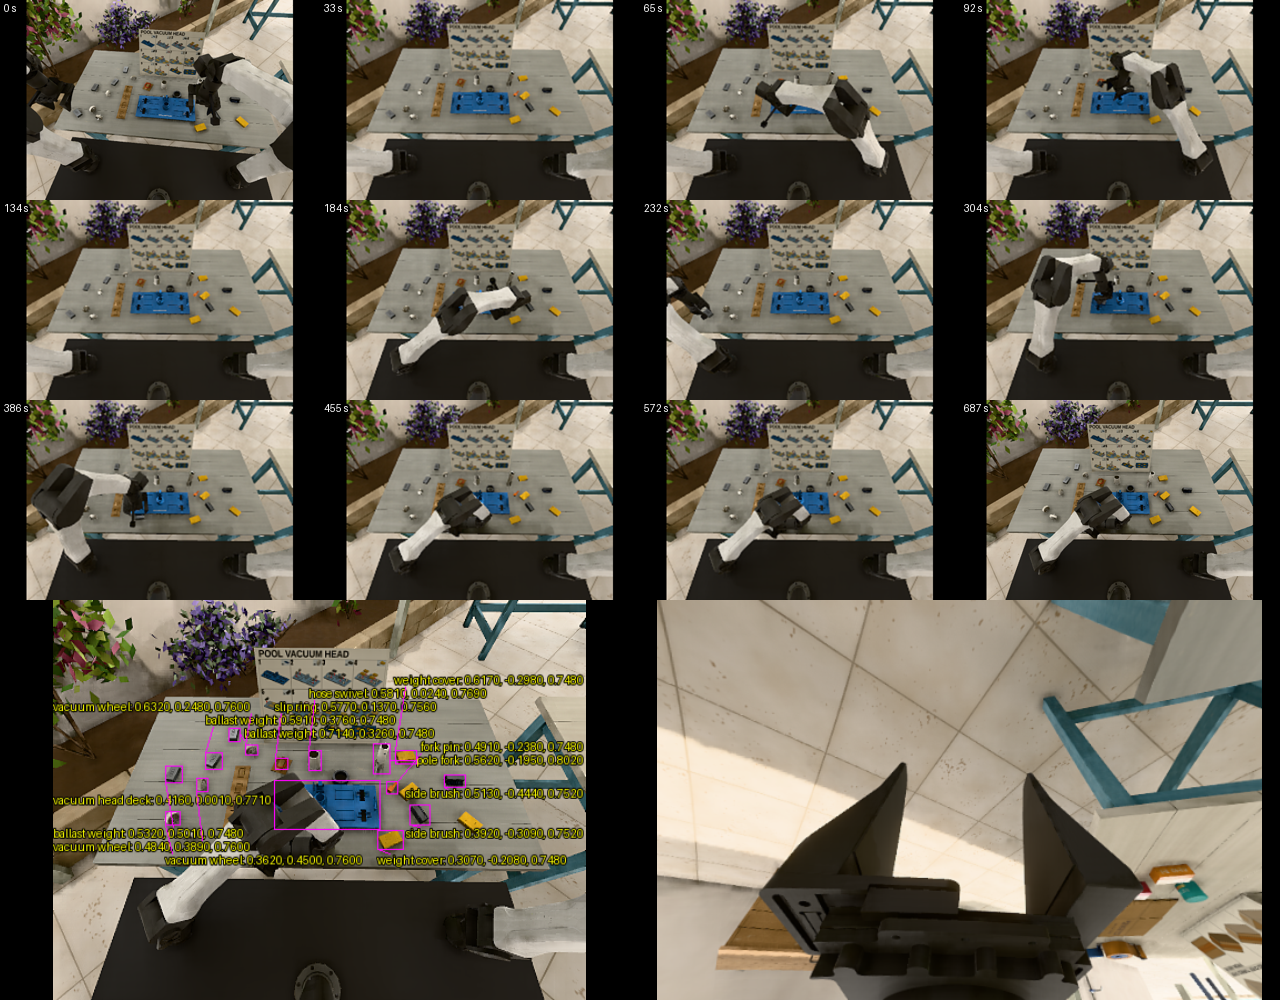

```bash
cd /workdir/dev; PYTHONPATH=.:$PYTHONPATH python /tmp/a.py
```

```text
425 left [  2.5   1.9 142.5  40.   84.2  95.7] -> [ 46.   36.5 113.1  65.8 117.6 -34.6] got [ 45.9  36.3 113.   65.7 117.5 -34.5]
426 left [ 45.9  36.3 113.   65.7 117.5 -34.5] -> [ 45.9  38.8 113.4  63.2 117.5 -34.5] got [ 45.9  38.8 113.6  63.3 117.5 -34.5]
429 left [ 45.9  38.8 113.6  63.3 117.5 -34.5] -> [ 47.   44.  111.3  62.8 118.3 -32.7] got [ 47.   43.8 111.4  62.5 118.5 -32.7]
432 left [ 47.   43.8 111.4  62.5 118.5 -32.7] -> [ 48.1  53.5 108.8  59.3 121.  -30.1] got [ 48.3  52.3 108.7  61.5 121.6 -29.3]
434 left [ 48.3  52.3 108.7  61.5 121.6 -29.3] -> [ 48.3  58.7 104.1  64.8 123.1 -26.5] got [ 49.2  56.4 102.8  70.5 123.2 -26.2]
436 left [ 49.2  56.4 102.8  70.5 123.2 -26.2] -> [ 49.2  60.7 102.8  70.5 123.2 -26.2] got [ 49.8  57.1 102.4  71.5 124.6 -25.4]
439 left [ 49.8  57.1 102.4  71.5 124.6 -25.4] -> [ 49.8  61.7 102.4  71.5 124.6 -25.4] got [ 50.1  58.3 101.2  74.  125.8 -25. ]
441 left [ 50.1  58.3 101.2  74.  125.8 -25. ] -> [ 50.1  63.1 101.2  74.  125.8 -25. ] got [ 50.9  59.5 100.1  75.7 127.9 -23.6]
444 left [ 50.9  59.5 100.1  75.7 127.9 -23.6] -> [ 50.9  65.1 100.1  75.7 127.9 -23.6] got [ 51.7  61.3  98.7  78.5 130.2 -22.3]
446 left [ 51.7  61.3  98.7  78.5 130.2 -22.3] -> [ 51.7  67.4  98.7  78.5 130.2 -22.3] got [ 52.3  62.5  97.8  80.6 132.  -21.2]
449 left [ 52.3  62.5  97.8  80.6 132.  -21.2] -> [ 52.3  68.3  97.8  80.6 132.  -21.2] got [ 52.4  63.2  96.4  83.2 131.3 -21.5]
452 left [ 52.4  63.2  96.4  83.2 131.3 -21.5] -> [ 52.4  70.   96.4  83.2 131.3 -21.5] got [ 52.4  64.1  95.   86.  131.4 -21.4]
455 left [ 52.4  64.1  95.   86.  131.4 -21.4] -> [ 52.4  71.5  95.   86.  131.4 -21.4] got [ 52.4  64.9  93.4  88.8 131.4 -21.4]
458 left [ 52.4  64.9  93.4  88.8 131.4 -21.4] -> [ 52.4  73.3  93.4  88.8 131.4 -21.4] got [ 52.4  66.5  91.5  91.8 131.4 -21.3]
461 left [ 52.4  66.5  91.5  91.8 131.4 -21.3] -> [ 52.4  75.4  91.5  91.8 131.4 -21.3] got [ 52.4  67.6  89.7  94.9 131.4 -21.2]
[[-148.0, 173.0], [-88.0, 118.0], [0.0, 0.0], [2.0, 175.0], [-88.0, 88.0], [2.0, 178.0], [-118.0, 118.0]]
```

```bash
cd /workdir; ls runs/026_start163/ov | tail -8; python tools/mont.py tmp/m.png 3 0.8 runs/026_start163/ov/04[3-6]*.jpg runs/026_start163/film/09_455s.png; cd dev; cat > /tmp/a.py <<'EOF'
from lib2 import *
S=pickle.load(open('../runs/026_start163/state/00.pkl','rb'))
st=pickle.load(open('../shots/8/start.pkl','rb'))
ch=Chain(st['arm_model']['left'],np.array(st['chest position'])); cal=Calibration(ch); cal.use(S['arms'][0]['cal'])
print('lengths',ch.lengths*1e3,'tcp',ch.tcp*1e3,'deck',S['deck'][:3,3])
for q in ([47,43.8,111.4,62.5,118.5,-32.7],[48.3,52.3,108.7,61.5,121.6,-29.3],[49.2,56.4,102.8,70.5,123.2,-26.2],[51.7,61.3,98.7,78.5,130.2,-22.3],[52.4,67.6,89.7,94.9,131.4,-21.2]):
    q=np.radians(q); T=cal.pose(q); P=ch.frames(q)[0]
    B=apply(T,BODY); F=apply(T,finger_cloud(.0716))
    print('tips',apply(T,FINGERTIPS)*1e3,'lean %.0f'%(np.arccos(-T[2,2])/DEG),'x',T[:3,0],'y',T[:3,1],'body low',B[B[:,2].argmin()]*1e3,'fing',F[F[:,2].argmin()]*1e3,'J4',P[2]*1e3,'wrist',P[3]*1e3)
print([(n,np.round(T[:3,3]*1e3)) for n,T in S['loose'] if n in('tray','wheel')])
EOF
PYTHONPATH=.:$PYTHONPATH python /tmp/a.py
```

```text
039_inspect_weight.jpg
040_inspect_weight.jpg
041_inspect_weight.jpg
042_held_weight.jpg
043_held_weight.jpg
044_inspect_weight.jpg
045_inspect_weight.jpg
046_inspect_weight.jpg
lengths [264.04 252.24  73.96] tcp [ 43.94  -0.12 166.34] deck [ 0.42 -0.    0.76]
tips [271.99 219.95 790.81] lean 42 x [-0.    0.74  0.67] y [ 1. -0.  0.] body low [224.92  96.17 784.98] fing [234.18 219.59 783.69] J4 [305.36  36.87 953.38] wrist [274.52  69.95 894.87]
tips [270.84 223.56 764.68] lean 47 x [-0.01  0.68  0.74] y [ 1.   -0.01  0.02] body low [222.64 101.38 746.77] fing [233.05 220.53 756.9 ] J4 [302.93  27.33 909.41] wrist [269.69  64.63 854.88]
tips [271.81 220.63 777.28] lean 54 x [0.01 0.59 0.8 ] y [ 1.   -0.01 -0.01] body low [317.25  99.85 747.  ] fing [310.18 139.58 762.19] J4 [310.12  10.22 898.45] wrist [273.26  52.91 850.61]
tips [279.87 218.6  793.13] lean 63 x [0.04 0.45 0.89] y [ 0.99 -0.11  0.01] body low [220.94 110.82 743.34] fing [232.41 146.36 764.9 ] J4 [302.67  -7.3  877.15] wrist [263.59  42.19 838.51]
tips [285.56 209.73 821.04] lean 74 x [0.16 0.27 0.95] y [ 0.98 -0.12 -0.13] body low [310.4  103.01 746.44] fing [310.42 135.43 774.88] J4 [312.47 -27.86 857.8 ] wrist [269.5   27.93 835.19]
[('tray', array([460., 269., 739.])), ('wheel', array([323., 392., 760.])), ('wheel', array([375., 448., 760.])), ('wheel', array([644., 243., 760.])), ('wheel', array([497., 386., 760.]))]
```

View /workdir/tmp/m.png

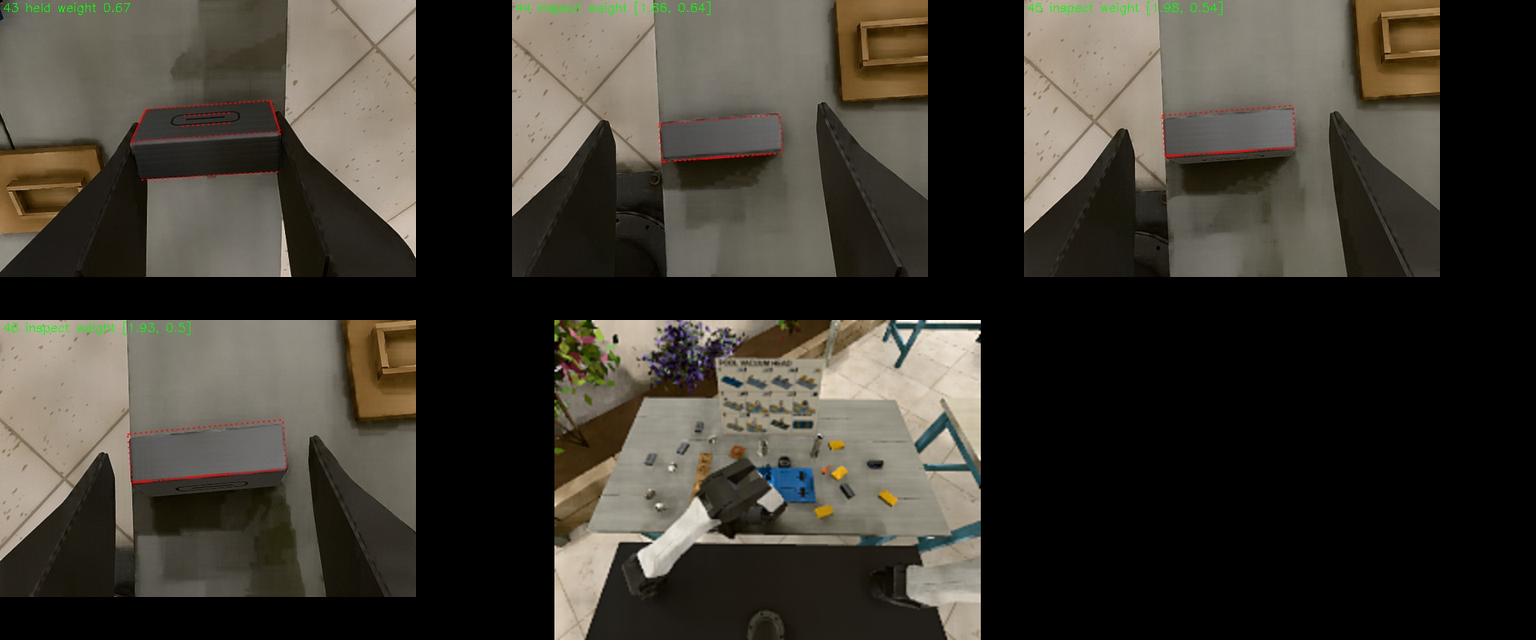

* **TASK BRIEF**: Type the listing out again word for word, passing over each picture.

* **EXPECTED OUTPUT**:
```bash
cd /workdir/dev; PYTHONPATH=.:$PYTHONPATH python /tmp/a.py
```

```text
425 left [  2.5   1.9 142.5  40.   84.2  95.7] -> [ 46.   36.5 113.1  65.8 117.6 -34.6] got [ 45.9  36.3 113.   65.7 117.5 -34.5]
426 left [ 45.9  36.3 113.   65.7 117.5 -34.5] -> [ 45.9  38.8 113.4  63.2 117.5 -34.5] got [ 45.9  38.8 113.6  63.3 117.5 -34.5]
429 left [ 45.9  38.8 113.6  63.3 117.5 -34.5] -> [ 47.   44.  111.3  62.8 118.3 -32.7] got [ 47.   43.8 111.4  62.5 118.5 -32.7]
432 left [ 47.   43.8 111.4  62.5 118.5 -32.7] -> [ 48.1  53.5 108.8  59.3 121.  -30.1] got [ 48.3  52.3 108.7  61.5 121.6 -29.3]
434 left [ 48.3  52.3 108.7  61.5 121.6 -29.3] -> [ 48.3  58.7 104.1  64.8 123.1 -26.5] got [ 49.2  56.4 102.8  70.5 123.2 -26.2]
436 left [ 49.2  56.4 102.8  70.5 123.2 -26.2] -> [ 49.2  60.7 102.8  70.5 123.2 -26.2] got [ 49.8  57.1 102.4  71.5 124.6 -25.4]
439 left [ 49.8  57.1 102.4  71.5 124.6 -25.4] -> [ 49.8  61.7 102.4  71.5 124.6 -25.4] got [ 50.1  58.3 101.2  74.  125.8 -25. ]
441 left [ 50.1  58.3 101.2  74.  125.8 -25. ] -> [ 50.1  63.1 101.2  74.  125.8 -25. ] got [ 50.9  59.5 100.1  75.7 127.9 -23.6]
444 left [ 50.9  59.5 100.1  75.7 127.9 -23.6] -> [ 50.9  65.1 100.1  75.7 127.9 -23.6] got [ 51.7  61.3  98.7  78.5 130.2 -22.3]
446 left [ 51.7  61.3  98.7  78.5 130.2 -22.3] -> [ 51.7  67.4  98.7  78.5 130.2 -22.3] got [ 52.3  62.5  97.8  80.6 132.  -21.2]
449 left [ 52.3  62.5  97.8  80.6 132.  -21.2] -> [ 52.3  68.3  97.8  80.6 132.  -21.2] got [ 52.4  63.2  96.4  83.2 131.3 -21.5]
452 left [ 52.4  63.2  96.4  83.2 131.3 -21.5] -> [ 52.4  70.   96.4  83.2 131.3 -21.5] got [ 52.4  64.1  95.   86.  131.4 -21.4]
455 left [ 52.4  64.1  95.   86.  131.4 -21.4] -> [ 52.4  71.5  95.   86.  131.4 -21.4] got [ 52.4  64.9  93.4  88.8 131.4 -21.4]
458 left [ 52.4  64.9  93.4  88.8 131.4 -21.4] -> [ 52.4  73.3  93.4  88.8 131.4 -21.4] got [ 52.4  66.5  91.5  91.8 131.4 -21.3]
461 left [ 52.4  66.5  91.5  91.8 131.4 -21.3] -> [ 52.4  75.4  91.5  91.8 131.4 -21.3] got [ 52.4  67.6  89.7  94.9 131.4 -21.2]
[[-148.0, 173.0], [-88.0, 118.0], [0.0, 0.0], [2.0, 175.0], [-88.0, 88.0], [2.0, 178.0], [-118.0, 118.0]]
```

```bash
cd /workdir; ls runs/026_start163/ov | tail -8; python tools/mont.py tmp/m.png 3 0.8 runs/026_start163/ov/04[3-6]*.jpg runs/026_start163/film/09_455s.png; cd dev; cat > /tmp/a.py <<'EOF'
from lib2 import *
S=pickle.load(open('../runs/026_start163/state/00.pkl','rb'))
st=pickle.load(open('../shots/8/start.pkl','rb'))
ch=Chain(st['arm_model']['left'],np.array(st['chest position'])); cal=Calibration(ch); cal.use(S['arms'][0]['cal'])
print('lengths',ch.lengths*1e3,'tcp',ch.tcp*1e3,'deck',S['deck'][:3,3])
for q in ([47,43.8,111.4,62.5,118.5,-32.7],[48.3,52.3,108.7,61.5,121.6,-29.3],[49.2,56.4,102.8,70.5,123.2,-26.2],[51.7,61.3,98.7,78.5,130.2,-22.3],[52.4,67.6,89.7,94.9,131.4,-21.2]):
    q=np.radians(q); T=cal.pose(q); P=ch.frames(q)[0]
    B=apply(T,BODY); F=apply(T,finger_cloud(.0716))
    print('tips',apply(T,FINGERTIPS)*1e3,'lean %.0f'%(np.arccos(-T[2,2])/DEG),'x',T[:3,0],'y',T[:3,1],'body low',B[B[:,2].argmin()]*1e3,'fing',F[F[:,2].argmin()]*1e3,'J4',P[2]*1e3,'wrist',P[3]*1e3)
print([(n,np.round(T[:3,3]*1e3)) for n,T in S['loose'] if n in('tray','wheel')])
EOF
PYTHONPATH=.:$PYTHONPATH python /tmp/a.py
```

```text
039_inspect_weight.jpg
040_inspect_weight.jpg
041_inspect_weight.jpg
042_held_weight.jpg
043_held_weight.jpg
044_inspect_weight.jpg
045_inspect_weight.jpg
046_inspect_weight.jpg
lengths [264.04 252.24  73.96] tcp [ 43.94  -0.12 166.34] deck [ 0.42 -0.    0.76]
tips [271.99 219.95 790.81] lean 42 x [-0.    0.74  0.67] y [ 1. -0.  0.] body low [224.92  96.17 784.98] fing [234.18 219.59 783.69] J4 [305.36  36.87 953.38] wrist [274.52  69.95 894.87]
tips [270.84 223.56 764.68] lean 47 x [-0.01  0.68  0.74] y [ 1.   -0.01  0.02] body low [222.64 101.38 746.77] fing [233.05 220.53 756.9 ] J4 [302.93  27.33 909.41] wrist [269.69  64.63 854.88]
tips [271.81 220.63 777.28] lean 54 x [0.01 0.59 0.8 ] y [ 1.   -0.01 -0.01] body low [317.25  99.85 747.  ] fing [310.18 139.58 762.19] J4 [310.12  10.22 898.45] wrist [273.26  52.91 850.61]
tips [279.87 218.6  793.13] lean 63 x [0.04 0.45 0.89] y [ 0.99 -0.11  0.01] body low [220.94 110.82 743.34] fing [232.41 146.36 764.9 ] J4 [302.67  -7.3  877.15] wrist [263.59  42.19 838.51]
tips [285.56 209.73 821.04] lean 74 x [0.16 0.27 0.95] y [ 0.98 -0.12 -0.13] body low [310.4  103.01 746.44] fing [310.42 135.43 774.88] J4 [312.47 -27.86 857.8 ] wrist [269.5   27.93 835.19]
[('tray', array([460., 269., 739.])), ('wheel', array([323., 392., 760.])), ('wheel', array([375., 448., 760.])), ('wheel', array([644., 243., 760.])), ('wheel', array([497., 386., 760.]))]
```

View /workdir/tmp/m.png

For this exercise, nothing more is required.